Wednesday, September 04, 2013

What parliaments are there for, cont'd

Mark Reynolds draws my attention to the argument of Ottawa international affairs commentator Philippe Lagassé that the British parliament's rejection of the cabinet's plan to make war on Syria is actually a threat to parliamentary democracy, not the affirmation of it that I was saluting yesterday. Lagassé's argument is here and worth reading, but this is the gist of it:
In simple terms, I’m worried that they’re granting the House of Commons control over executive functions and Crown powers without MPs having to take responsibility for their actions, namely by making a government fall and replacing it with a ministry that can command the support of the House. If the Commons can veto a number executive powers and decisions without withdrawing confidence in the government, I’m concerned that they’re allowing to House to dictate executive decisions without forcing MPs to accept a equal degree of consequence for their choices. In effect, I wonder if the UK is embracing too much check and not enough balance.
 Y'know, I mostly agree with Lagassé on the principles. Ultimately the responsibility of the House is to sustain or throw out governments, not to manipulate policy details and leave the cabinet to carry them out.

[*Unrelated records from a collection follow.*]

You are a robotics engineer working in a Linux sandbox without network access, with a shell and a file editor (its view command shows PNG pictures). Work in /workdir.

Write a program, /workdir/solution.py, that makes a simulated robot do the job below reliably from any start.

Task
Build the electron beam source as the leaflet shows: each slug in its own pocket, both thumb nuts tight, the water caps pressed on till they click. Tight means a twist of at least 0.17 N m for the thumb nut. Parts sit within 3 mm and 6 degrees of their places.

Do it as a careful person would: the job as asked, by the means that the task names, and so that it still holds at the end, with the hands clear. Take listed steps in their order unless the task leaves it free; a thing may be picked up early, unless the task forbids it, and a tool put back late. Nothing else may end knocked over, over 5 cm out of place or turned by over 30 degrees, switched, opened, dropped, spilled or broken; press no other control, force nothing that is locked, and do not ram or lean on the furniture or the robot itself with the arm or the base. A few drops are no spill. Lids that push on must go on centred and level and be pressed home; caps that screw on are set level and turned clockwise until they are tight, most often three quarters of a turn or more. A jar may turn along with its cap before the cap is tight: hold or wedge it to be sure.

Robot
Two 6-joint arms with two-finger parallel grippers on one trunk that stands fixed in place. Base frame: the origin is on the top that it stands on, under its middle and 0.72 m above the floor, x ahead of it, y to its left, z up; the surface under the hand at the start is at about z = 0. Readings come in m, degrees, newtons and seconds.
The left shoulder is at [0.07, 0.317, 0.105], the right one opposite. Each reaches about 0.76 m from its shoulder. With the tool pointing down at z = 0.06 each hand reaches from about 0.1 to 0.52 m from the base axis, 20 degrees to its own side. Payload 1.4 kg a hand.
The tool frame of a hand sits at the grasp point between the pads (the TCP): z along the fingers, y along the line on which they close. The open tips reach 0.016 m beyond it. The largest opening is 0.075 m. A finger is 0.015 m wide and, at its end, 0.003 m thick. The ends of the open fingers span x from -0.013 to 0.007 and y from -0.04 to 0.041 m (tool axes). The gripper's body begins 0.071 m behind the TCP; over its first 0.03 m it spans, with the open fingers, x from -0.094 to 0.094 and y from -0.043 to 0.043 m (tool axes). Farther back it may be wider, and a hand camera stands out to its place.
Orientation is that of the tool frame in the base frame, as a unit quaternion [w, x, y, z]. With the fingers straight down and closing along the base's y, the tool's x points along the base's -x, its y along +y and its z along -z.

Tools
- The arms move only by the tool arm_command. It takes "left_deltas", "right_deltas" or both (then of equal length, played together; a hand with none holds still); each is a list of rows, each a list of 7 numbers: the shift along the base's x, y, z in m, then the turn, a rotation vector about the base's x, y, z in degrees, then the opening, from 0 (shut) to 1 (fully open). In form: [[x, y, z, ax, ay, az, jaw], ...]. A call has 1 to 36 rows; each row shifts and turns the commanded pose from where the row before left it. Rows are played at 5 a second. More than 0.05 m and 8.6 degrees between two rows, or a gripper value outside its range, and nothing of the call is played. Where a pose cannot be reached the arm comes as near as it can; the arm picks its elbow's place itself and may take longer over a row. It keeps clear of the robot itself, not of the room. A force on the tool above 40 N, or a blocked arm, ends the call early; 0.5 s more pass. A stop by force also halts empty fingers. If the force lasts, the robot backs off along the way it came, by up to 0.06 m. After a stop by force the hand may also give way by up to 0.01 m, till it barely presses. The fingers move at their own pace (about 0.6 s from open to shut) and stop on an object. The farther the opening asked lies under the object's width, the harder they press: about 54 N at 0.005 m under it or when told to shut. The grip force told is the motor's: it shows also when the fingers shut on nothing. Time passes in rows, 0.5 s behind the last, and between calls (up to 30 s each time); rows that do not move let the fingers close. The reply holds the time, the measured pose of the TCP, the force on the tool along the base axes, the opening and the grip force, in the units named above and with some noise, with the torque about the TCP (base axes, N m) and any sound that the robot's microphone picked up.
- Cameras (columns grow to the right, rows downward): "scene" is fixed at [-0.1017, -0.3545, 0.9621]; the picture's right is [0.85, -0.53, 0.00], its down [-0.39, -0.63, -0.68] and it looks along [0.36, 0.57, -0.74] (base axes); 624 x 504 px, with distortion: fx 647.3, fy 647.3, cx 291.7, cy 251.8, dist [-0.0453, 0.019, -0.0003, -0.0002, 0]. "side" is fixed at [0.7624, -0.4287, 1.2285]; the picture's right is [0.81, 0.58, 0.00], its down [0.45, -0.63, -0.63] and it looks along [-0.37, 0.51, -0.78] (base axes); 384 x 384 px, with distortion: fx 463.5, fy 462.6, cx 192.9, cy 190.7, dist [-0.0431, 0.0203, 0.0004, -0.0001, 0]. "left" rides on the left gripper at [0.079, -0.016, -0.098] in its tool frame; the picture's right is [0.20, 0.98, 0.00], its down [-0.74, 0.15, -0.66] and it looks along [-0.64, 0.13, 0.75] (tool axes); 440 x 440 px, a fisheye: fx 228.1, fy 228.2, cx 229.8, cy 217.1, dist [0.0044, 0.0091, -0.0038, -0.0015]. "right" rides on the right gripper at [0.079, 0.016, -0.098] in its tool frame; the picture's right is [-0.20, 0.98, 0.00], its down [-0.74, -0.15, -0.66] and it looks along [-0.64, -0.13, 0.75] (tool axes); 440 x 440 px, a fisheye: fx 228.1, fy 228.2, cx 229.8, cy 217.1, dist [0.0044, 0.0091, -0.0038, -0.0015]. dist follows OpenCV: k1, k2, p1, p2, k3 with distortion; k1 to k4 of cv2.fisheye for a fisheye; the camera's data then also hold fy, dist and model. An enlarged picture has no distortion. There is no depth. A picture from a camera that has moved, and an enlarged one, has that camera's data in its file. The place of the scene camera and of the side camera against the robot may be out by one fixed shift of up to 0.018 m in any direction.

A cabinet does have executive responsibilities. The Cameron government might still assert crown prerogative to pursue a war policy in Syria -- thereby putting itself in conflict with the House and probably the public too. And the House would have to either knuckle under or defeat the government.

But there has to be a tension between the government and the house. On matters as momentous as war, a government needs to be able to test Parliament's temper short of triggering a confidence vote. So Cameron asked the House its opinion, got an answer he did not want -- and decided not to pursue that fight any further.  The British house, as I see it, was not usurping the executive role, merely warning the executive it did not like the government's plan, and that if it was pursued there might be consequences up to and including a confidence vote.

"Crown prerogative" is not a blank cheque; the crown has as much prerogative as the house is willing to allow to it. Our Canadian problem is that our docile-to-the-point-of irrelevance caucuses mean the house will grant the leadership ANYTHING. As we just saw in Britain, that isn't the case in real parliaments.